Вспоминаю первую нашу встречу. Знойным июльским днем мы шли в Коктебель. Всего 18 верст по довольно унылой дороге. Сначала голая, уже выжженная солнцем степь, потом предгорье, невысокие, отлогие холмы. Почему-то надели болгарские посталы, завернули ноги в тряпки и, конечно, с непривычки натерли себе волдыри. Шли медленно, была страшная жара. Над степью, над высохшими травами и низкорослым кустарником, струился горячий воздух. Вдруг, верстах в четырех от Коктебеля, на дороге показалось облако пыли. Облако быстро к нам приближалось, из него вылетел вдруг странный велосипедист, в длинном балахоне из грубого полотна, перехваченного у пояса шнурком. Казалось странным, что этот очень полный человек так ловко работает педалями и так быстро перебирает мускулистыми, короткими ногами. Позже я это проверил: несмотря на свою толщину (’’триста фунтов мужской красоты”, говорил он про себя), Максимилиан Александрович был необыкновенно легким и подвижным человеком.

Зевс слез с велосипеда — он знал некоторых из нашей группы и затеял разговор. Потом сказал, что обедает на даче у Паскиных, чтобы мы обязательно пришли к нему вечером, в башню, — будут стихи, — и укатил назад, к лазоревому морю, снова поднимая тучи пыли.

Башня эта была замечательной выдумкой самого Волошина. По началу на самом берегу была просто большая, светлая мастерская. Потом Максимилиан Александрович пристроил второй этаж и террасу, и получилась башня, маяк. И море, лениво плескавшееся почти у самой стены, стало как-то еще ближе.

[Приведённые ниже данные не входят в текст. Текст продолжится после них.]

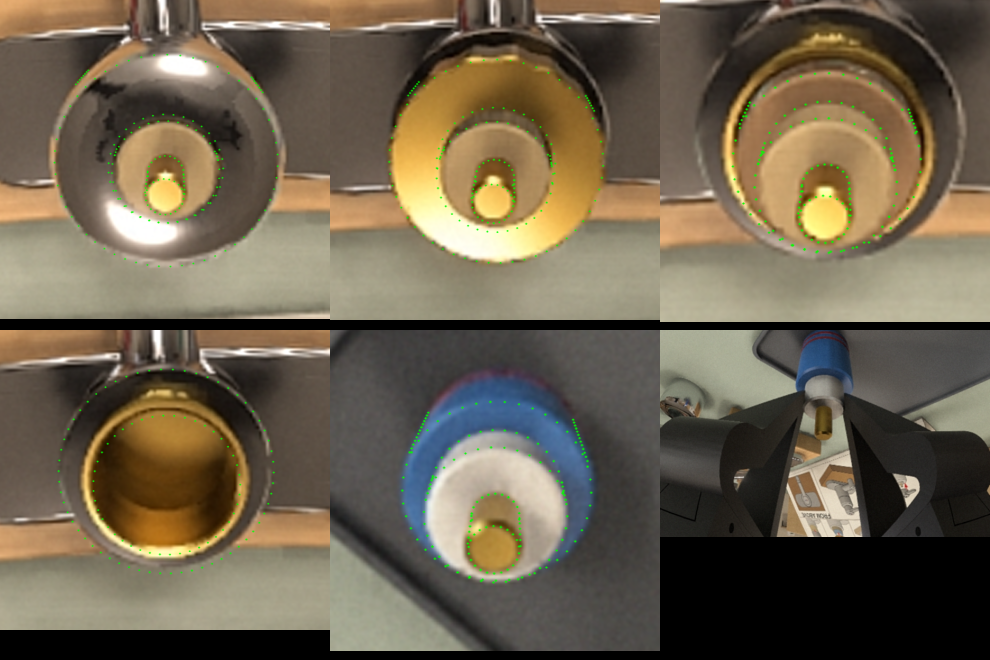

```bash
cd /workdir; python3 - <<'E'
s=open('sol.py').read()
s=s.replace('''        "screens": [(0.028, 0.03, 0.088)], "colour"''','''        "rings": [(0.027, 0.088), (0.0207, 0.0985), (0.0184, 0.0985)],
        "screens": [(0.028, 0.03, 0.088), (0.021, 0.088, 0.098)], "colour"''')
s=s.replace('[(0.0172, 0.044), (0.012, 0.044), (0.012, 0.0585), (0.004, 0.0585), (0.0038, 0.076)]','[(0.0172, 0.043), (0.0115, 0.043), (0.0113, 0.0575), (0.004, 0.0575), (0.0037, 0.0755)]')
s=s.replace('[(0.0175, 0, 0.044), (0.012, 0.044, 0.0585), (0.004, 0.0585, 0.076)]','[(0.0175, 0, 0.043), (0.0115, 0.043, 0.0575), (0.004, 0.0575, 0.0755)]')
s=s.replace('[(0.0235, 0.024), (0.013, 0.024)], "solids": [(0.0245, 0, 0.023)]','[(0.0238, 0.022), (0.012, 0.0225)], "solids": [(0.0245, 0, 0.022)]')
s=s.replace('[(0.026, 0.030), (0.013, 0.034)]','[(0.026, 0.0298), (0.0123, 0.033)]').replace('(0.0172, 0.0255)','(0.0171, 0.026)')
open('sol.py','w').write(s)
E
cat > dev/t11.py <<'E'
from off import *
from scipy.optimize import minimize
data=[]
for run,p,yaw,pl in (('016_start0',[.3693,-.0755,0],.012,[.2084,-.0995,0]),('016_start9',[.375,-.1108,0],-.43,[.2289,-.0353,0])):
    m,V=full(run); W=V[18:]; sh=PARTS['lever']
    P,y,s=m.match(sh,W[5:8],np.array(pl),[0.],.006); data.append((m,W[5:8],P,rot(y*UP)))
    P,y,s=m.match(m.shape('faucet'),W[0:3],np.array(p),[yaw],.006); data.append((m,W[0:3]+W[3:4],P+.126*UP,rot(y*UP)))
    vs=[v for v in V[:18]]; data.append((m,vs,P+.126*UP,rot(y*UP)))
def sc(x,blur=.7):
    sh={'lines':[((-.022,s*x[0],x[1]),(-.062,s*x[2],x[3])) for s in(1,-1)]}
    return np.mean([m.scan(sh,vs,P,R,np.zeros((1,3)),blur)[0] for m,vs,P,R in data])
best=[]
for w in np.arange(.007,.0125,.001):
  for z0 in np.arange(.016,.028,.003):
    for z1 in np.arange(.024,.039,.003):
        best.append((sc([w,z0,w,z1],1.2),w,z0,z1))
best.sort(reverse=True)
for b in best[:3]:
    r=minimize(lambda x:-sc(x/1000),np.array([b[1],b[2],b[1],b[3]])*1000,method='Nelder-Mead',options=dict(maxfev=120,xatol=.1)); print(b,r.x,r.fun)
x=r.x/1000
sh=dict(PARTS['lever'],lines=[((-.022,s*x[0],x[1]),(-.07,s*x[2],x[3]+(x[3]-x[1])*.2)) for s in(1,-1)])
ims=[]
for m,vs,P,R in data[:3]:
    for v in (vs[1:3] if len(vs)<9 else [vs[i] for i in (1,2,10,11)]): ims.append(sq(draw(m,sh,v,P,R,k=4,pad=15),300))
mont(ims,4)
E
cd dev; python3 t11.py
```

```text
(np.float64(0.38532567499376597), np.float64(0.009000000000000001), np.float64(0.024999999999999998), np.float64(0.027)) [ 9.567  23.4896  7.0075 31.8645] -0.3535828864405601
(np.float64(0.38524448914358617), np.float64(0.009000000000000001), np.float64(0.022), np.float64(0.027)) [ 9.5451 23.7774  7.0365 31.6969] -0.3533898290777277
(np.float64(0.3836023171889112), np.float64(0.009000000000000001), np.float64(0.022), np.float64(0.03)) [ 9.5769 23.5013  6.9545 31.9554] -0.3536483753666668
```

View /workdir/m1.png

Внизу — мастерская, письменный стол, простая мебель домашнего изделия. Если сидеть за столом, в окно земли не видно: только море и Карадаг. Стены были увешаны картинами Волошина, любившего живопись, — в годы коммунизма акварели спасали его от голодной смерти. Преобладали ярко синие и желтые крымские тона, — цвета моря, неба и песчаных холмов. Многому он научился у академика Богаевского, жившего тут же, по соседству. Большое полотно Богаевского висело на самом почетном месте, над низким ложем поэта, покрытым какой-то рыжей шкурой.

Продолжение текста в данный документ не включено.